Jan Majcherczyk wstąpił do służby w policji 1 grudnia 1990 roku, rozpoczynając karierę jako stażysta w Wydziale Śledczym KRP Kraków-Południe. Po ukończeniu szkolenia podstawowego w ośrodku szkolenia KWP w Krakowie, w 1991 roku został mianowany policjantem policyjnej kompanii pogotowia i patrolu KRP w Krakowie. W 1992 roku awansował na stanowisko policjanta plutonu PPIP XXI Komisariatu Policji w Krakowie-Woli Duchackiej, a następnie został mianowany starszym policjantem zespołu PPIP w tej samej komendzie.
Przez ponad trzy lata służby sierżant Jan Majcherczyk wyróżniał się nienaganną postawą. Jak wspominają jego koledzy, charakteryzował się poczuciem obowiązku, odpowiedzialnością i dyscypliną. Był wzorem do naśladowania dla innych funkcjonariuszy, zawsze gotowym do pomocy i działania na rzecz bezpieczeństwa mieszkańców Krakowa.
Dramatyczne wydarzenia miały miejsce 23 kwietnia 1994 roku. Sierżant Jan Majcherczyk, służący z innym policjantem, został wysłany na interwencję domową w związku z bójką, którą wszczął mężczyzna będący pod wpływem alkoholu. Awanturnik nie chciał wpuścić żony i dwóch córek do mieszkania. Po interwencji i naleganiach żony, pijany mężczyzna otworzył drzwi. Sierżant Jan Majcherczyk wszedł pierwszy do mieszkania, a za nim żona i córka agresora.
Na korytarzu doszło do tragedii. Policjant został niespodziewanie zaatakowany i dźgnięty nożem. Dwa ciosy w klatkę piersiową i brzuch okazały się śmiertelne. W tym samym czasie drugi policjant obserwował mieszkanie z zewnątrz, ponieważ właściciel mieszkania wcześniej uciekł interweniującym funkcjonariuszom. Korzystając z zamieszania, sprawca ataku na funkcjonariusza odebrał sobie życie.
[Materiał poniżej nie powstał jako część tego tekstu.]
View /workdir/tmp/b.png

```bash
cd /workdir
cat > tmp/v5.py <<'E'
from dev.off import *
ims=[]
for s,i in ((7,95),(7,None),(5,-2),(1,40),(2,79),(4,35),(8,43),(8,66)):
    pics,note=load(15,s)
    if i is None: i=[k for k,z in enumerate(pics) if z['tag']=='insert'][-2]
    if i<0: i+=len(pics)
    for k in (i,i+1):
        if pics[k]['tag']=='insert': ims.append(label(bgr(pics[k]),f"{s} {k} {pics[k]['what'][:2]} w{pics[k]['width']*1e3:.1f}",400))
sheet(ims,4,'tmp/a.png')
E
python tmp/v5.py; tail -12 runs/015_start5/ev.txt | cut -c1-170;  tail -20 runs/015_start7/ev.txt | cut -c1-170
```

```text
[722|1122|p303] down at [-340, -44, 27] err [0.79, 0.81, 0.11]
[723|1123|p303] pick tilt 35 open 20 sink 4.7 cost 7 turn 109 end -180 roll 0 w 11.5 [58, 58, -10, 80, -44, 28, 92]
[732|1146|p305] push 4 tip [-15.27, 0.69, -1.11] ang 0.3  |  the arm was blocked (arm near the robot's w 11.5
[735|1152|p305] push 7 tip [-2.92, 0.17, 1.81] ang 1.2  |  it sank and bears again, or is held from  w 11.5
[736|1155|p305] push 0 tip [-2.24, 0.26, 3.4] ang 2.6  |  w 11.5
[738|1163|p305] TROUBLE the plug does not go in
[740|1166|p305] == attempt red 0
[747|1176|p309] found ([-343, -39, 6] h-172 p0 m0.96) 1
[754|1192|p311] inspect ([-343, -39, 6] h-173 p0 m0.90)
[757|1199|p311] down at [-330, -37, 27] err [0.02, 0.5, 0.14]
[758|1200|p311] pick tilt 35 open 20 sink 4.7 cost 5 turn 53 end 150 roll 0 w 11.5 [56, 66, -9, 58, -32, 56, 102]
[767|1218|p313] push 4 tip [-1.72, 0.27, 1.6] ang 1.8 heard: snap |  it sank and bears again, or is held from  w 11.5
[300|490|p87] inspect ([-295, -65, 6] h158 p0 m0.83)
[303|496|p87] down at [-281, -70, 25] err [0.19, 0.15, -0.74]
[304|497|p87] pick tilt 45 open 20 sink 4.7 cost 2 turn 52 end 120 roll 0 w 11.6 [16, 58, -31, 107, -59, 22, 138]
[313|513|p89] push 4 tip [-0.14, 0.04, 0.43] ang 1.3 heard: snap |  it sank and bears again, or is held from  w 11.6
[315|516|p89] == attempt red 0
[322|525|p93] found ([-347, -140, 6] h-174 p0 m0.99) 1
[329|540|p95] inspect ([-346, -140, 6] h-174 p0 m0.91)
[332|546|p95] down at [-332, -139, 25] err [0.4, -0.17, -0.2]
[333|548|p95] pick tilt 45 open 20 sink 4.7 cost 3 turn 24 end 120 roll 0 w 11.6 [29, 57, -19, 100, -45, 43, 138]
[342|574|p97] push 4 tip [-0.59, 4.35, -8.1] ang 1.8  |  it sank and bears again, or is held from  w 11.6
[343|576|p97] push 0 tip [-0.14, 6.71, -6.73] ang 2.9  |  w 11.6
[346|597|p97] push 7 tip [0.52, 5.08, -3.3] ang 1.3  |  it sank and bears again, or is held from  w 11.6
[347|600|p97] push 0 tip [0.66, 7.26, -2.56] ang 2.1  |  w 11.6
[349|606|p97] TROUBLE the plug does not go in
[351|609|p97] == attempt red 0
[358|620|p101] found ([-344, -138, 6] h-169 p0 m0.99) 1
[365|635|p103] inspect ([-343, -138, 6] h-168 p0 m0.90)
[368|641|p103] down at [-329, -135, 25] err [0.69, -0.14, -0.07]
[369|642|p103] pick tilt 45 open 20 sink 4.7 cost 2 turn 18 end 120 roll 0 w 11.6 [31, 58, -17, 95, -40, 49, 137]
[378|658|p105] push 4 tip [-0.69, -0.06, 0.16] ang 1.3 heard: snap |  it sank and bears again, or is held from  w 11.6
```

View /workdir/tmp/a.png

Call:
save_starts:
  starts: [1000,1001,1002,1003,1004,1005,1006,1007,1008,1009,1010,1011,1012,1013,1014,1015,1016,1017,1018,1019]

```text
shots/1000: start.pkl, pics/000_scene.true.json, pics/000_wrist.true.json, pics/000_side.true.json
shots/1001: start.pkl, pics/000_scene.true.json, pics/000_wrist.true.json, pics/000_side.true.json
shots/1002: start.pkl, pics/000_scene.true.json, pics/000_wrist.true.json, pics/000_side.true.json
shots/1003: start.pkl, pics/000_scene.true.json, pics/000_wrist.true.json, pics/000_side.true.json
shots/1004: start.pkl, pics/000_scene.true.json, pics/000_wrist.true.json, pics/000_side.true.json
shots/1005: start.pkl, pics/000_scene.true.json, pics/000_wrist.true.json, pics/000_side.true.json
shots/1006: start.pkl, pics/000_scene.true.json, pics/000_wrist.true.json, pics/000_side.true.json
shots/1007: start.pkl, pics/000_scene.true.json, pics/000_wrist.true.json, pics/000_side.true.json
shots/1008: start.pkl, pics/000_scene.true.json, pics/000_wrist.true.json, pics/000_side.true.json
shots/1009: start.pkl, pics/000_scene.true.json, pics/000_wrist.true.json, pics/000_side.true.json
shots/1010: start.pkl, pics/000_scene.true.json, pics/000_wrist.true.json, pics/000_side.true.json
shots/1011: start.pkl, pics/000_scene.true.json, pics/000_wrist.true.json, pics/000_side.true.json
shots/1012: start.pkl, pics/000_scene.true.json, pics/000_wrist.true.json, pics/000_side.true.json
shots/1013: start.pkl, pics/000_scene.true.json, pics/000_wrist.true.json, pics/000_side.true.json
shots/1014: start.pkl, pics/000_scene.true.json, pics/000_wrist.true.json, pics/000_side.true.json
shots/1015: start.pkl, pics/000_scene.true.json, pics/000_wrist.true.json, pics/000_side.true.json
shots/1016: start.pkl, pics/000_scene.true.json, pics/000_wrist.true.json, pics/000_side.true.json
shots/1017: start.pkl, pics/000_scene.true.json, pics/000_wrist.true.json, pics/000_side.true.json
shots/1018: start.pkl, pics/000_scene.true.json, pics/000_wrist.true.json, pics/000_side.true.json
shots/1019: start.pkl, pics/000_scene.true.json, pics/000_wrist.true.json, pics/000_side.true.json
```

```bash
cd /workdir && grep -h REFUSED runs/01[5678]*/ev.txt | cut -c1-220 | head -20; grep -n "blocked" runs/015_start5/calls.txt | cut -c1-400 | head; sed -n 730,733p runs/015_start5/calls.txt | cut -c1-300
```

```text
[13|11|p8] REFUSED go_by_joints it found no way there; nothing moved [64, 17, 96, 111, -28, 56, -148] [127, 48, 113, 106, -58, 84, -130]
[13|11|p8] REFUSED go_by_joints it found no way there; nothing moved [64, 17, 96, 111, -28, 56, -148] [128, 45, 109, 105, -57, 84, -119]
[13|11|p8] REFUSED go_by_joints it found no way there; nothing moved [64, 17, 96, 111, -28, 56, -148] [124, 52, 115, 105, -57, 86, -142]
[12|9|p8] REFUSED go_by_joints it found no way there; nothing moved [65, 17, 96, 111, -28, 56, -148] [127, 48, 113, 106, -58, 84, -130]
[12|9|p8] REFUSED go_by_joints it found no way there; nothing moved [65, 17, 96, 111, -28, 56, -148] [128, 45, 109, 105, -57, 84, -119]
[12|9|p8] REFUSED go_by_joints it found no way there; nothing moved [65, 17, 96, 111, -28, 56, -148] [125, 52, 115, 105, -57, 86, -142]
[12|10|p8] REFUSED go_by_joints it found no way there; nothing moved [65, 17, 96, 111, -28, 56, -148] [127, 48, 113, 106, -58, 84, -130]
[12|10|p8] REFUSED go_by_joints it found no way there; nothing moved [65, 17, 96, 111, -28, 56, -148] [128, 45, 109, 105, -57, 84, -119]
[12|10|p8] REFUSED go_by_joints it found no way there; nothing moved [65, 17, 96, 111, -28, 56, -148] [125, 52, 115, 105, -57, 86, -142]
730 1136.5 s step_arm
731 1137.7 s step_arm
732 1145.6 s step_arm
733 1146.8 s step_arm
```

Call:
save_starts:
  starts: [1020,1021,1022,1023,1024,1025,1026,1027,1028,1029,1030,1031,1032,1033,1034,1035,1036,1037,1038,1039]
Pośmiertnie, za odwagę i poświęcenie, sierżant Jan Majcherczyk został odznaczony przez Prezydenta RP Krzyżem Zasługi za Waleczność. Wcześniej wielokrotnie otrzymywał nagrody pieniężne za dobre wyniki w służbie.
Policja nie zapomniała o tragicznie zmarłym koledze i zamieściła na swojej stronie internetowej pamiątkowy wpis o Janie Majcherczyku.